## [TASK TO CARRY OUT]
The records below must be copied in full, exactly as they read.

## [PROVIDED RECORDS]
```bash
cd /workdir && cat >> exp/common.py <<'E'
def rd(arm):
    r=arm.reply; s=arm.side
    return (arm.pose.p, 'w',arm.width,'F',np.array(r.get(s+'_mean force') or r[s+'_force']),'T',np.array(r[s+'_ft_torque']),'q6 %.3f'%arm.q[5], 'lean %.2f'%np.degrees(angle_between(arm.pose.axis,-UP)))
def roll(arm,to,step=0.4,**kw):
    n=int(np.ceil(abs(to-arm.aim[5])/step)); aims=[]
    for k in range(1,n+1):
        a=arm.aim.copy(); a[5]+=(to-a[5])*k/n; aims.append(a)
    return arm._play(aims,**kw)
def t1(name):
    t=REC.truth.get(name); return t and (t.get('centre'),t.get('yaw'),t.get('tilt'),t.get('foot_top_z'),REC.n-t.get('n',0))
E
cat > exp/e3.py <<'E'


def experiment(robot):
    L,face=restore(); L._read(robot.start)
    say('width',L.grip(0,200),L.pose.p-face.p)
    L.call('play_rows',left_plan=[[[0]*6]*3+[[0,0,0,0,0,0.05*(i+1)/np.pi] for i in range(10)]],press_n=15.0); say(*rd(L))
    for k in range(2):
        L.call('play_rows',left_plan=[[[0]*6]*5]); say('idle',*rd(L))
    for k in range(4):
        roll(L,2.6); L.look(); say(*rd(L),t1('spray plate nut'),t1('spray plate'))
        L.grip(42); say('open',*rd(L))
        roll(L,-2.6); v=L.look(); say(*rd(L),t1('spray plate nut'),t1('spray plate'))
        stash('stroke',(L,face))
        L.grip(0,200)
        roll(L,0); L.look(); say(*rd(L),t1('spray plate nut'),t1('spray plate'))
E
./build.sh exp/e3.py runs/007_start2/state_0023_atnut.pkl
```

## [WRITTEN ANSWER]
```bash
cd /workdir && cat >> exp/common.py <<'E'
def rd(arm):
    r=arm.reply; s=arm.side
    return (arm.pose.p, 'w',arm.width,'F',np.array(r.get(s+'_mean force') or r[s+'_force']),'T',np.array(r[s+'_ft_torque']),'q6 %.3f'%arm.q[5], 'lean %.2f'%np.degrees(angle_between(arm.pose.axis,-UP)))
def roll(arm,to,step=0.4,**kw):
    n=int(np.ceil(abs(to-arm.aim[5])/step)); aims=[]
    for k in range(1,n+1):
        a=arm.aim.copy(); a[5]+=(to-a[5])*k/n; aims.append(a)
    return arm._play(aims,**kw)
def t1(name):
    t=REC.truth.get(name); return t and (t.get('centre'),t.get('yaw'),t.get('tilt'),t.get('foot_top_z'),REC.n-t.get('n',0))
E
cat > exp/e3.py <<'E'


def experiment(robot):
    L,face=restore(); L._read(robot.start)
    say('width',L.grip(0,200),L.pose.p-face.p)
    L.call('play_rows',left_plan=[[[0]*6]*3+[[0,0,0,0,0,0.05*(i+1)/np.pi] for i in range(10)]],press_n=15.0); say(*rd(L))
    for k in range(2):
        L.call('play_rows',left_plan=[[[0]*6]*5]); say('idle',*rd(L))
    for k in range(4):
        roll(L,2.6); L.look(); say(*rd(L),t1('spray plate nut'),t1('spray plate'))
        L.grip(42); say('open',*rd(L))
        roll(L,-2.6); v=L.look(); say(*rd(L),t1('spray plate nut'),t1('spray plate'))
        stash('stroke',(L,face))
        L.grip(0,200)
        roll(L,0); L.look(); say(*rd(L),t1('spray plate nut'),t1('spray plate'))
E
./build.sh exp/e3.py runs/007_start2/state_0023_atnut.pkl
```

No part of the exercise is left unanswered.